新妃听了,扭头看了一眼自己的丈夫,眼神稍稍冷了一瞬,——那是转瞬即逝的幽怨。
但,当她回首直视皇上的时候,依旧满面笑容。
“皇上,王爷疼若惜都来不及呢,又怎么会欺负若惜呢……”娇羞的样子,活月兑月兑一个初经人事的新嫁娘。

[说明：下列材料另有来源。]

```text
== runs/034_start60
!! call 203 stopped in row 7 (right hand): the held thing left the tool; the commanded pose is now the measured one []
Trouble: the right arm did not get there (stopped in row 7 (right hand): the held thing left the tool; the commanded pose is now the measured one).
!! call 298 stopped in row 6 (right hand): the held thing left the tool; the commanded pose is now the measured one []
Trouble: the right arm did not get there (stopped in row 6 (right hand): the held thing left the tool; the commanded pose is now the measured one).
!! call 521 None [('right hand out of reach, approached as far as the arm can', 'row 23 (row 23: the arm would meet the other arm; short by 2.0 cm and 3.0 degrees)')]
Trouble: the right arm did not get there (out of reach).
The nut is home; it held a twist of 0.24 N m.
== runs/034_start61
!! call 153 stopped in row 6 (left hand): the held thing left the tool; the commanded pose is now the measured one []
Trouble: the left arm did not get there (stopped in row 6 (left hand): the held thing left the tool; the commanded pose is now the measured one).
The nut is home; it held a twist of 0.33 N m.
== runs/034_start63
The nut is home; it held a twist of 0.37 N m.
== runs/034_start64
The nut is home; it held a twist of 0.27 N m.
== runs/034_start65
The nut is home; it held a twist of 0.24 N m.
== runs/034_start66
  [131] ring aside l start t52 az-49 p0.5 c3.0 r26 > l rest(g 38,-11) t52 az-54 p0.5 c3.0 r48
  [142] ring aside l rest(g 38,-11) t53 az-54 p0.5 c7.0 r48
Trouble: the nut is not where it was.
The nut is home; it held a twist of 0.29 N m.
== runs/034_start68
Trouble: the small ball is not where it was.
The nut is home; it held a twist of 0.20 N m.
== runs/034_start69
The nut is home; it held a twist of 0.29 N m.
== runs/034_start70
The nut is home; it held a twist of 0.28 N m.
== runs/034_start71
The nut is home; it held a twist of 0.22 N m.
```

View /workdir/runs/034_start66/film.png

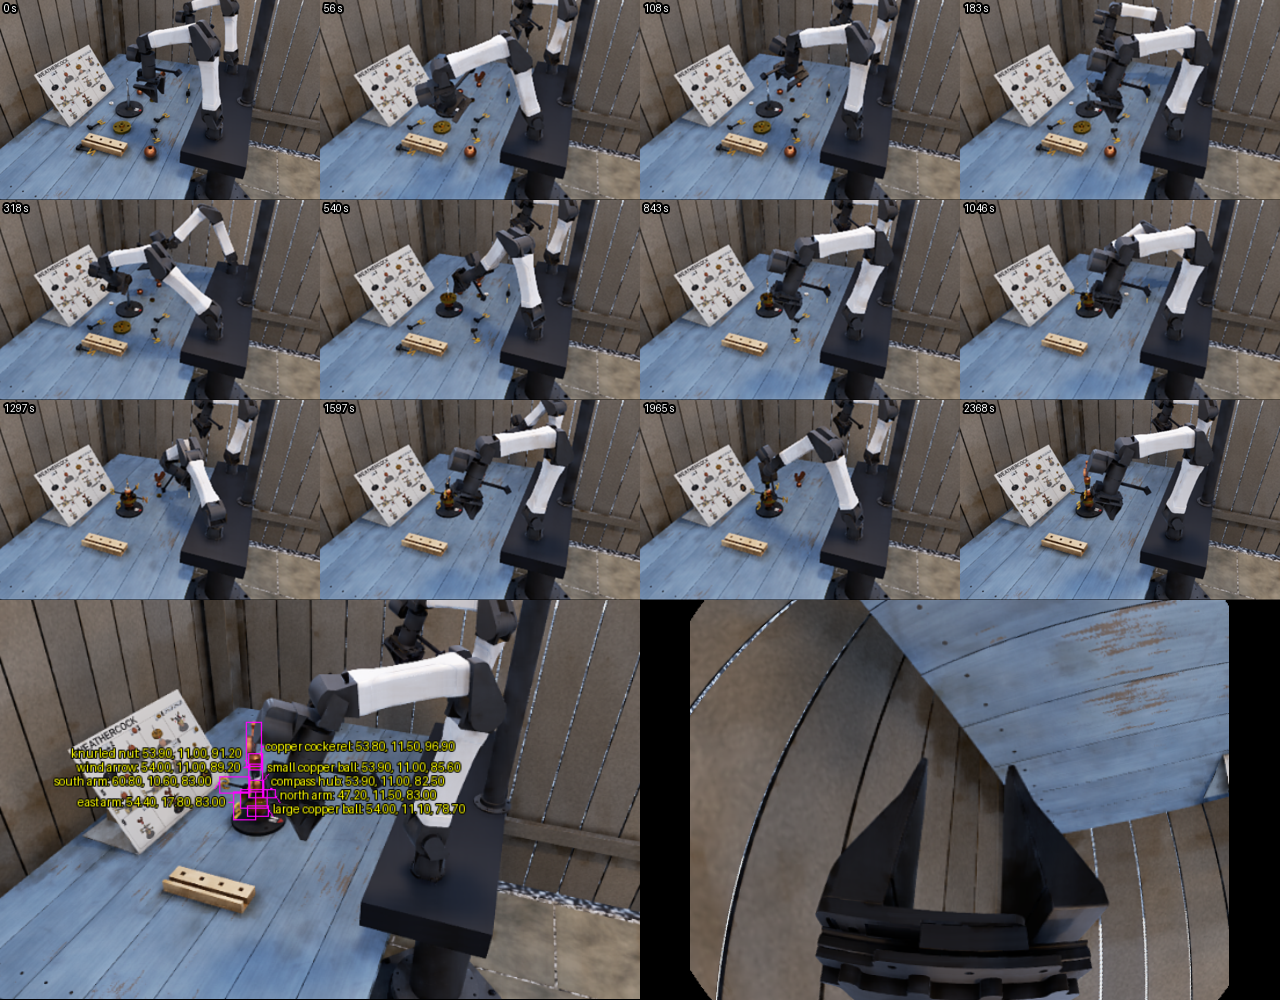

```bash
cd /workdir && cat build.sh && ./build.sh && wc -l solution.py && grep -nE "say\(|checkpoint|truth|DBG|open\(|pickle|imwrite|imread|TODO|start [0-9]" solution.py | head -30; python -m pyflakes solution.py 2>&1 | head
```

贝凌云轻扯唇角,斜睨贝御风,“老四,这么好的妻子,你可要珍惜啊……”
贝御风起身施礼,“皇兄请放心,我一定会好好对她的!”
看起来郑重的承诺,只不过是敷衍之词。
男子的脑海里已经天翻地覆,混乱得无法收拾。
“那就好!”贝凌云看起来很满意弟弟的回答,“在宫里用午膳吧,我们兄弟俩好久没有在一起吃饭了。”
贝御风无力推月兑,只能恭谨从命。
用膳的时候,山珍海味吃在他的嘴里,一点滋味都没有。
皇上跟他说了很多话,但他每次只回应一两个字,有时候还会晃神到忘记回答。
这个时候,懂事的新妃就会站出来为夫君解围。
她已经察觉到,皇上对昕王爷或许并不是她想象中那么关怀备至。
味如嚼蜡的午膳终于结束,贝御风带着新妃拜别皇上夫妇。
“昕王妃,以后你要让四弟多陪你进宫来。苏妃是皇妃,必须一直待在宫里,再加上她那个残破的样子,更是见不得人的,作为妯娌,你要多多陪伴她才是!”这是贝凌云对新妃的临别赠语。
可这席话传入其他人耳中,实在不怎么中听。
“若惜遵旨。”新妃福礼接旨。
随后,昕王爷挽着昕王妃离开了大殿。
“皇上,臣妾也回宫去了。”心情抑郁到极点的苏雪嫣请示道。
“午膳前你就该回自己宫里去。若你提前回去了,又岂会遭受刚刚的羞辱?”男人冷冷地讥讽道。
女人扁了扁嘴巴,屈膝福礼,“臣妾告辞。”
旋即,贝凌云和大太监一起回到了勤政殿。
“皇上,您真的让昕王爷带着谨王妃来参加登基典礼吗?”徐盛担忧地问道。
贝凌云冷笑一声,“刚刚不过是试探。他的反应也太不寻常了……”
“这……老奴不是很明白……”
“朕明白就够了!”阴鸷布满脸膛,“后天你亲自去昕王府传朕的口谕,昕王爷不必带谨王妃进宫参加登基大典。传旨的时候不可招摇,知道的人越少越好。”